Analysis of the mitochondrial function of MTIF3 knock-out cells rescued by the MTIF3-coding plasmid. The designations are the same for all panels (WT + vector: wild type cells transfected with the empty vector; MTIF3 KO + vector: mutant cells with disrupted MTIF3 gene transfected with the empty vector; WT rescued: wild type cells transfected with the MTIF3-coding plasmid; MTIF3 KO rescued: mutant cells with disrupted MTIF3 gene transfected with the MTIF3-coding plasmid). (A) The results of the IF3mt immunodetection by Western blot (left panel). Cell lines used for the experiment are depicted on the top. The bands of the native IF3mt and the fusion protein IF3mt-HA are marked with the arrows.

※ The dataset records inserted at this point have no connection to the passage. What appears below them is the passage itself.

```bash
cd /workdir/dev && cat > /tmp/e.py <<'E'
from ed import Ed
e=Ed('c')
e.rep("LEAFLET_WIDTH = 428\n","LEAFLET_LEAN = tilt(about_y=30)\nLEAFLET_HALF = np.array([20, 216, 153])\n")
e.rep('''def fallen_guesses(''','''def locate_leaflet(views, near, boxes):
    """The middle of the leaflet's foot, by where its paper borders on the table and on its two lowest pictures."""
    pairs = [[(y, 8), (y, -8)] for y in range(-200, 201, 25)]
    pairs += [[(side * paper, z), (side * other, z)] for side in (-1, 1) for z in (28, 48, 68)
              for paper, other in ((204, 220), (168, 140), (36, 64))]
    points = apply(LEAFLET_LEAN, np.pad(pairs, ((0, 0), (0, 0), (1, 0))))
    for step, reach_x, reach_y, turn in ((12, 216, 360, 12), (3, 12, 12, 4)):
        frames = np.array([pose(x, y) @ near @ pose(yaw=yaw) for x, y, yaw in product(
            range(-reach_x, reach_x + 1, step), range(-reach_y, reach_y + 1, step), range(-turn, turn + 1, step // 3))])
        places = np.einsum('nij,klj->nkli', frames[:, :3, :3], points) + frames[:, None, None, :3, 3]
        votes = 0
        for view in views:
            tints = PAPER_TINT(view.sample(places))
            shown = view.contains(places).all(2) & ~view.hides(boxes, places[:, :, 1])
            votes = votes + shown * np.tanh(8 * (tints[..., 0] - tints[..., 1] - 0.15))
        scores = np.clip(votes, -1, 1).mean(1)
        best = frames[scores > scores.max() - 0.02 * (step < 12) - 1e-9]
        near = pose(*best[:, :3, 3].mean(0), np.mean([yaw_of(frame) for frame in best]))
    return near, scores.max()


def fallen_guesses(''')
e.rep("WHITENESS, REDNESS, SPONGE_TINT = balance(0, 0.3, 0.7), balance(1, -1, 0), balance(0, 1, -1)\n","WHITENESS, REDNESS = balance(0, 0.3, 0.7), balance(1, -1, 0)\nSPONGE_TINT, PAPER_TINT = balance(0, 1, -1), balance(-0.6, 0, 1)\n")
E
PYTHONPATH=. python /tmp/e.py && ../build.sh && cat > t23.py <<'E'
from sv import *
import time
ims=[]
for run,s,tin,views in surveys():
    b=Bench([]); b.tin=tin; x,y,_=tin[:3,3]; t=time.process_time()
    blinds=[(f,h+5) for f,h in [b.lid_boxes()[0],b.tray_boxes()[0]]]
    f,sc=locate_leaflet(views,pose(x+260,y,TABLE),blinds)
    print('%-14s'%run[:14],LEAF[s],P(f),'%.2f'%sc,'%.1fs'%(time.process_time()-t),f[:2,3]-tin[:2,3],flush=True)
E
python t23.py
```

The positions of the protein molecular weight markers together with their weights in kDa are depicted on the left. As a loading control, the gel with the same samples loaded was stained by Coomassie R250 (right panel). (B) The radioautograph of labeled mitochondrial translation products separated in 15–20% gradient PAAG (left panel). Cell lines used for the experiment are depicted on the top. Individual mitochondrial proteins are marked on the left. The asterisk marks the band of ATP6. As loading control, the gel was stained with Coomassie R250 (right panel). (C) Calculations of the relative quantities of mitochondrial translation products shown in (B). The frame marks the partial restoration of the ATP6 amount in mutant cells as a result of the MTIF3 synthesis from the plasmid. The error bars were built based on three independent experiments.

Figure 4

The proposed model explaining the effect of MTIF3 deletion in human cells. (A) The situation in the wild type cells when MTIF3 is expressed. (B) The situation in MTIF3-deficient cells. See Discussion for the details.